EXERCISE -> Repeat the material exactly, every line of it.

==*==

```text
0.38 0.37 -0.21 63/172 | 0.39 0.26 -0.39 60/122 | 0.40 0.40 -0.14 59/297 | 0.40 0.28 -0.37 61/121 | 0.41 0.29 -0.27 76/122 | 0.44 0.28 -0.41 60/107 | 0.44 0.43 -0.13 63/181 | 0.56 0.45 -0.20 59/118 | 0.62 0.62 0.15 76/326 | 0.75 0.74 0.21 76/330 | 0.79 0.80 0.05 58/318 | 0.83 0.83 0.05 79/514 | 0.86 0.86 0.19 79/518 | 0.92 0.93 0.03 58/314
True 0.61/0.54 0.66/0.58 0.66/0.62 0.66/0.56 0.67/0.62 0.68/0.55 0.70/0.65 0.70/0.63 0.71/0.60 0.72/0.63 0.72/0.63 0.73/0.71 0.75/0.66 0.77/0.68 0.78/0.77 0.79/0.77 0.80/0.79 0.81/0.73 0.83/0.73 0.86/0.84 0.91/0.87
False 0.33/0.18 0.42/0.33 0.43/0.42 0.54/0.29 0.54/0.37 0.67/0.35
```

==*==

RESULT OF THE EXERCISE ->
```text
0.38 0.37 -0.21 63/172 | 0.39 0.26 -0.39 60/122 | 0.40 0.40 -0.14 59/297 | 0.40 0.28 -0.37 61/121 | 0.41 0.29 -0.27 76/122 | 0.44 0.28 -0.41 60/107 | 0.44 0.43 -0.13 63/181 | 0.56 0.45 -0.20 59/118 | 0.62 0.62 0.15 76/326 | 0.75 0.74 0.21 76/330 | 0.79 0.80 0.05 58/318 | 0.83 0.83 0.05 79/514 | 0.86 0.86 0.19 79/518 | 0.92 0.93 0.03 58/314
True 0.61/0.54 0.66/0.58 0.66/0.62 0.66/0.56 0.67/0.62 0.68/0.55 0.70/0.65 0.70/0.63 0.71/0.60 0.72/0.63 0.72/0.63 0.73/0.71 0.75/0.66 0.77/0.68 0.78/0.77 0.79/0.77 0.80/0.79 0.81/0.73 0.83/0.73 0.86/0.84 0.91/0.87
False 0.33/0.18 0.42/0.33 0.43/0.42 0.54/0.29 0.54/0.37 0.67/0.35
```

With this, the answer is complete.